A recent flight I took with Delta is a perfect example. I arrived on a flight from New York in Salt Lake City where I had a connecting flight to Vancouver. Delta had overbooked the SLC to Van. flight and were offering people a night's accommodation and Delta vouchers to step off.
Fine. I had to work the next morning or I might have taken them up on the offer. They then announced that the weather in Vancouver was foggy and they might not be able to land there. If they couldn't, we were informed, the plane would land in Seattle (not Bellingham or Abbotsford which were both much closer to the destination and were suggested by passengers as possible landing sites). Once in Seattle, the plane would refuel and return to Salt Lake City. The passengers would be free to either return with the plane or disembark in Seattle where they would be, and I quote, "on their own"...
On their own. Think about that. My ticket said Vancouver. I paid for a flight to Vancouver. Seattle is a three-hour drive from Vancouver. Delta was not offering to provide flights to Vancouver when the weather cleared nor were they prepared to, for instance, rent a bus to transport their customers to their destination.
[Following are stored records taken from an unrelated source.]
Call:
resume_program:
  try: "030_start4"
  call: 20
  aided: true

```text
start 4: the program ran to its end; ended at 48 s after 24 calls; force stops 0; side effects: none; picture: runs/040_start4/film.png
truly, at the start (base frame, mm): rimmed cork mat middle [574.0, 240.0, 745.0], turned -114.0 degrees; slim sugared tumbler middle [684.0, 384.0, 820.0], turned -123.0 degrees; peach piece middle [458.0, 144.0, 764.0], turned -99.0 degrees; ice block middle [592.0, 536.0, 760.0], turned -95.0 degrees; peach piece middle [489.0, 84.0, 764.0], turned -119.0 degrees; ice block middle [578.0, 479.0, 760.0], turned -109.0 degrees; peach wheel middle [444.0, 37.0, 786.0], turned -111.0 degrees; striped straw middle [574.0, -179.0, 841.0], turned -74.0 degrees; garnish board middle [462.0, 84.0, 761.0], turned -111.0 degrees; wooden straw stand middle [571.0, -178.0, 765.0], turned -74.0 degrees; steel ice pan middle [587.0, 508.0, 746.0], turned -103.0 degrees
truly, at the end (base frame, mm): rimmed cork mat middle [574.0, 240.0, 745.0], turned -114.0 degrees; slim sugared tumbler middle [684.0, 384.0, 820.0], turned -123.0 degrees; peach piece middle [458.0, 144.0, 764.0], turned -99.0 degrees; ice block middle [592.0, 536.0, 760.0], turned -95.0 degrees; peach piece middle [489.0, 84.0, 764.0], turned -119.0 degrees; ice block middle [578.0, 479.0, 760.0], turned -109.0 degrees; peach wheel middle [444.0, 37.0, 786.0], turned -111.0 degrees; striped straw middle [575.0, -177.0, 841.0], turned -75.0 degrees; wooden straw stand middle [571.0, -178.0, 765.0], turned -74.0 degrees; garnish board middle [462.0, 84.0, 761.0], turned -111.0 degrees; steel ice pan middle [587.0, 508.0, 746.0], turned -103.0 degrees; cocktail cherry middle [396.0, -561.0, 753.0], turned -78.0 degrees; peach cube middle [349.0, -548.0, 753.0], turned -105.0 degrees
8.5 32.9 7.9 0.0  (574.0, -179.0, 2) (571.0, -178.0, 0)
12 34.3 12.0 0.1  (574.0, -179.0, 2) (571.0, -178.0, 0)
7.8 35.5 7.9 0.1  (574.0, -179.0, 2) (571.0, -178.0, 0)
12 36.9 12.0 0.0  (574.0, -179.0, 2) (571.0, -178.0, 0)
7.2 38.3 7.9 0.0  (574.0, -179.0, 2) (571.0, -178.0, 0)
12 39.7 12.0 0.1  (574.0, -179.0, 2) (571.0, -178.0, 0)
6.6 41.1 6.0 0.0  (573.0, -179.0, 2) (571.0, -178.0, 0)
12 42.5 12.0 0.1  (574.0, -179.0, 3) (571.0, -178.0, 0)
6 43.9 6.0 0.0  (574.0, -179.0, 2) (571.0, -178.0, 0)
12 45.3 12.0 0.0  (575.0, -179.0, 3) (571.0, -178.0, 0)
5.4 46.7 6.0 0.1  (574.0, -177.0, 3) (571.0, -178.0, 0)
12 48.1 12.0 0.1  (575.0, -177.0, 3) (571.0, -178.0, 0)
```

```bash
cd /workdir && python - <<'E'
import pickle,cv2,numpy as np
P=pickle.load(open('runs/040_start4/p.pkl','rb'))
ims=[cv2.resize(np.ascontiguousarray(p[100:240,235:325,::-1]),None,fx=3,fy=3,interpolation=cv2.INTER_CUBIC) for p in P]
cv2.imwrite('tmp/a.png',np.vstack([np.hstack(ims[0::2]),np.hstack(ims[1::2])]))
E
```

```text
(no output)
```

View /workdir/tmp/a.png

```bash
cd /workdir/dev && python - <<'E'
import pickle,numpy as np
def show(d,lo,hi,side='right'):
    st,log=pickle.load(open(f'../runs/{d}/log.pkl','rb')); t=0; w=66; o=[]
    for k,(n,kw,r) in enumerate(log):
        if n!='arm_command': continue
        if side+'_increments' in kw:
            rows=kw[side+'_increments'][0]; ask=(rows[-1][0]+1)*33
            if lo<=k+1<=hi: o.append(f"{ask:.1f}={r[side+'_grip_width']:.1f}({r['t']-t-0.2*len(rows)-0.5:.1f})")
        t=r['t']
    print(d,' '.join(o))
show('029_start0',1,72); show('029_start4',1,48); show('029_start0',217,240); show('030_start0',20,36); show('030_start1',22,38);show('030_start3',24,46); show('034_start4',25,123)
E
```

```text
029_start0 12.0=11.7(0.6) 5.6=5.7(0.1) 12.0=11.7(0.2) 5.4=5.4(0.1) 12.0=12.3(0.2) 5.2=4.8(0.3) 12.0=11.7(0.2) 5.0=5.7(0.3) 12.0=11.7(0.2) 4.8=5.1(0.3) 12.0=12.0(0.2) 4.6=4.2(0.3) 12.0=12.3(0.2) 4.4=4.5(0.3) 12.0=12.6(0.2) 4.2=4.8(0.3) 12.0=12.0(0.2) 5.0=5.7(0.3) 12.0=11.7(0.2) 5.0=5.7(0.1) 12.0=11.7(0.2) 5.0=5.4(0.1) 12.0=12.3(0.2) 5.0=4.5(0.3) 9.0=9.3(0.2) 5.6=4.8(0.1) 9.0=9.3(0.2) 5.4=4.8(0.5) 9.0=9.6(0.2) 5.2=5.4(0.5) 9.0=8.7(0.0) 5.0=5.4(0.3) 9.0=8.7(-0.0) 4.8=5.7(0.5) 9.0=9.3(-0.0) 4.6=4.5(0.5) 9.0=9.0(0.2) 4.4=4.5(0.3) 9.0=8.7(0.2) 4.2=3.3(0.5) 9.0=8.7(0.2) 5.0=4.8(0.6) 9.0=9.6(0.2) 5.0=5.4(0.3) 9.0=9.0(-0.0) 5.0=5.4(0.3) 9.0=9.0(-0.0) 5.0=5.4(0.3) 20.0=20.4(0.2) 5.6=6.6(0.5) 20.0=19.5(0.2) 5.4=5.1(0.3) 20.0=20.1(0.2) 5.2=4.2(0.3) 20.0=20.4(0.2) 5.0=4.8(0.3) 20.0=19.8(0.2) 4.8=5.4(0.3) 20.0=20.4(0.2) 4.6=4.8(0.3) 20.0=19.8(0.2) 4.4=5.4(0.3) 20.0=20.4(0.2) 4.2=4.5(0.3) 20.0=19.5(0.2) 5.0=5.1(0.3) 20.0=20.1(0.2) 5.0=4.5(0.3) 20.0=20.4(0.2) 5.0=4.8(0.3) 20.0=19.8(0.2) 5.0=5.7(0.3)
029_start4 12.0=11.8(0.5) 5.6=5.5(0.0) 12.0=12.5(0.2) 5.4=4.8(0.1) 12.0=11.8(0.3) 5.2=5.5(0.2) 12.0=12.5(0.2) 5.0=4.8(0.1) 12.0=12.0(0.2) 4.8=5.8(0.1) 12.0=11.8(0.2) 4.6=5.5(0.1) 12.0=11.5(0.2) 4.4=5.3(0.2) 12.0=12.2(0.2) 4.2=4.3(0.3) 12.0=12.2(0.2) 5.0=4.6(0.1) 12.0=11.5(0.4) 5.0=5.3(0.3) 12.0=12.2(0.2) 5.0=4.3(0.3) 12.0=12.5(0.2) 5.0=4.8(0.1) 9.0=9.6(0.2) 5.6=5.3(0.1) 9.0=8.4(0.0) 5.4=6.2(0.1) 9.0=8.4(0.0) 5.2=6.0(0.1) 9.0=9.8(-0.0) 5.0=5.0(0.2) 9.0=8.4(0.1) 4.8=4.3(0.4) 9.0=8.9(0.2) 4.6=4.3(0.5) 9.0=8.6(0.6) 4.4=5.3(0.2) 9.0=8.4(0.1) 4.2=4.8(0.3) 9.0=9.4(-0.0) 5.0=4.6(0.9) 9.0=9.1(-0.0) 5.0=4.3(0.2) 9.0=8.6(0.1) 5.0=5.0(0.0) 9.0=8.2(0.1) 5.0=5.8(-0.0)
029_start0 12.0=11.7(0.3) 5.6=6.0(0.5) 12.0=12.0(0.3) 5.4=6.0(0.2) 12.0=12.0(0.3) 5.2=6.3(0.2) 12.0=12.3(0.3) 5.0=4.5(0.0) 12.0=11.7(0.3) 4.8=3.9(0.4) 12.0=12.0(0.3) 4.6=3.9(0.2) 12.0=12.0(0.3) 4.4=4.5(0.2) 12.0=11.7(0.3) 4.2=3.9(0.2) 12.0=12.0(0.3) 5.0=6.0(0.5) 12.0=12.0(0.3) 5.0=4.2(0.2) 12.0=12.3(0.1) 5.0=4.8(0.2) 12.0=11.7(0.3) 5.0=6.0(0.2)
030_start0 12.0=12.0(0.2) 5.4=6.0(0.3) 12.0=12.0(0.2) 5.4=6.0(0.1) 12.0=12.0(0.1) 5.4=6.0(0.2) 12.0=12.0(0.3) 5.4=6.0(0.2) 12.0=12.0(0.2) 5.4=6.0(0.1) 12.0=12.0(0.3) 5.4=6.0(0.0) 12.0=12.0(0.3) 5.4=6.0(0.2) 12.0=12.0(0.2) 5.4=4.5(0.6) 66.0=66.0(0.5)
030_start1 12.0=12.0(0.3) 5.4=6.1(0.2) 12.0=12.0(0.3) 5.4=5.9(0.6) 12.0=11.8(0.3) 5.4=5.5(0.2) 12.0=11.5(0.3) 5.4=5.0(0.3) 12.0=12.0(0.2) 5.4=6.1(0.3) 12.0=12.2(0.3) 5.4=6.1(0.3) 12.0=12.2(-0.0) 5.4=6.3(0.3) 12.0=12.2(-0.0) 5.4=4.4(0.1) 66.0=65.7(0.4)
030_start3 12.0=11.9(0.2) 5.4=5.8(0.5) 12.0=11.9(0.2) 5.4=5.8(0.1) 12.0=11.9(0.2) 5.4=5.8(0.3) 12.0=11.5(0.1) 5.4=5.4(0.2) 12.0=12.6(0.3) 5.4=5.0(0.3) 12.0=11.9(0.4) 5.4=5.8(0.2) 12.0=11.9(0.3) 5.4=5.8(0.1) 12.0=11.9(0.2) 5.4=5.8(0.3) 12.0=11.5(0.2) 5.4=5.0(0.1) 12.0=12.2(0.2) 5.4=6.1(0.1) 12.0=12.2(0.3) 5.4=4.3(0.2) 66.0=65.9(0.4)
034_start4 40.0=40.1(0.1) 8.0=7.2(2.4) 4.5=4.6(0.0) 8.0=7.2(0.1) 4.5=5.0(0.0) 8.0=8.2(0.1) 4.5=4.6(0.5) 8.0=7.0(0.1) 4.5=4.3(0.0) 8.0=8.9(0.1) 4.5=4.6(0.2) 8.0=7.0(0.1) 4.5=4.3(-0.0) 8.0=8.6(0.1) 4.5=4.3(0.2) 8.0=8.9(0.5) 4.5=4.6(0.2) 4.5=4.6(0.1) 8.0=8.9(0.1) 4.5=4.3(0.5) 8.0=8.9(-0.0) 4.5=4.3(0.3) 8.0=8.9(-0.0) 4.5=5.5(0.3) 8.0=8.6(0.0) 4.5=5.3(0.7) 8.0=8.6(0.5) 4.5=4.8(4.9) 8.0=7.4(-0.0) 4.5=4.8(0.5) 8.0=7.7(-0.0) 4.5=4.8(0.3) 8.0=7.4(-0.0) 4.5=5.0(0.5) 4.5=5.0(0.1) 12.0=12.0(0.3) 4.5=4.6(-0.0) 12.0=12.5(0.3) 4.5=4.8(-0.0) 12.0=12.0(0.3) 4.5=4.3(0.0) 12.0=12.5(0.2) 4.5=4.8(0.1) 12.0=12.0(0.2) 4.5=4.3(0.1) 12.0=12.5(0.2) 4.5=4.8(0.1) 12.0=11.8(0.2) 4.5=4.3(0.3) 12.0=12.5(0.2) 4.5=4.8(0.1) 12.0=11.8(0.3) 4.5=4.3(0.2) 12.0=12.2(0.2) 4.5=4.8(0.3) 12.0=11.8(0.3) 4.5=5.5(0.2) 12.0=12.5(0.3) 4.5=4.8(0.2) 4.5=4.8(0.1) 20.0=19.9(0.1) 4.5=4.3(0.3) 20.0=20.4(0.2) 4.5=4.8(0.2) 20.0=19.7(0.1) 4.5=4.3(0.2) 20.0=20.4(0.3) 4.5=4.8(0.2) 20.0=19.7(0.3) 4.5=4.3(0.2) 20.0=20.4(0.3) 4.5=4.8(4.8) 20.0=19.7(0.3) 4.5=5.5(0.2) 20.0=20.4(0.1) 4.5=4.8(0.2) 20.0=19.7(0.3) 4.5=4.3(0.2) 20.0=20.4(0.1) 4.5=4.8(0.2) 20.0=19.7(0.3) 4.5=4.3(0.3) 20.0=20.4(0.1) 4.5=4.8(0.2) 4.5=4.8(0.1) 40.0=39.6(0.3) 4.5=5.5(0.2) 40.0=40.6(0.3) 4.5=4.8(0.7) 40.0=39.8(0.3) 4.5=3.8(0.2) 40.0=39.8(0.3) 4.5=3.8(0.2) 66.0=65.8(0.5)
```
I get that weather can affect an airplane's ability to land and I sure as hell would rather land in Seattle than plough into the bogs surrounding Vancouver's airport. I understand that airlines are allowed to overbook though I think it's ridiculous. I can even appreciate that they wouldn't put passengers up in hotels for the night if we were forewarned and chose to go anyway.
But the sheer gall of telling a paying customer that they're "on their own" when they have a contract to deliver them to a certain place is nuts. On the way to Vancouver, where, ironically, we landed in very clear weather, several passengers were disgruntled enough to announce they wouldn't be flying Delta again. I wasn't one of them but only because I was too busy composing the letter I was going to send to Delta if they didn't get me to Vancouver.
Maybe I'll check out JetBlue next time. At least if they dump me in Seattle, they'll compensate me enough to rent a car.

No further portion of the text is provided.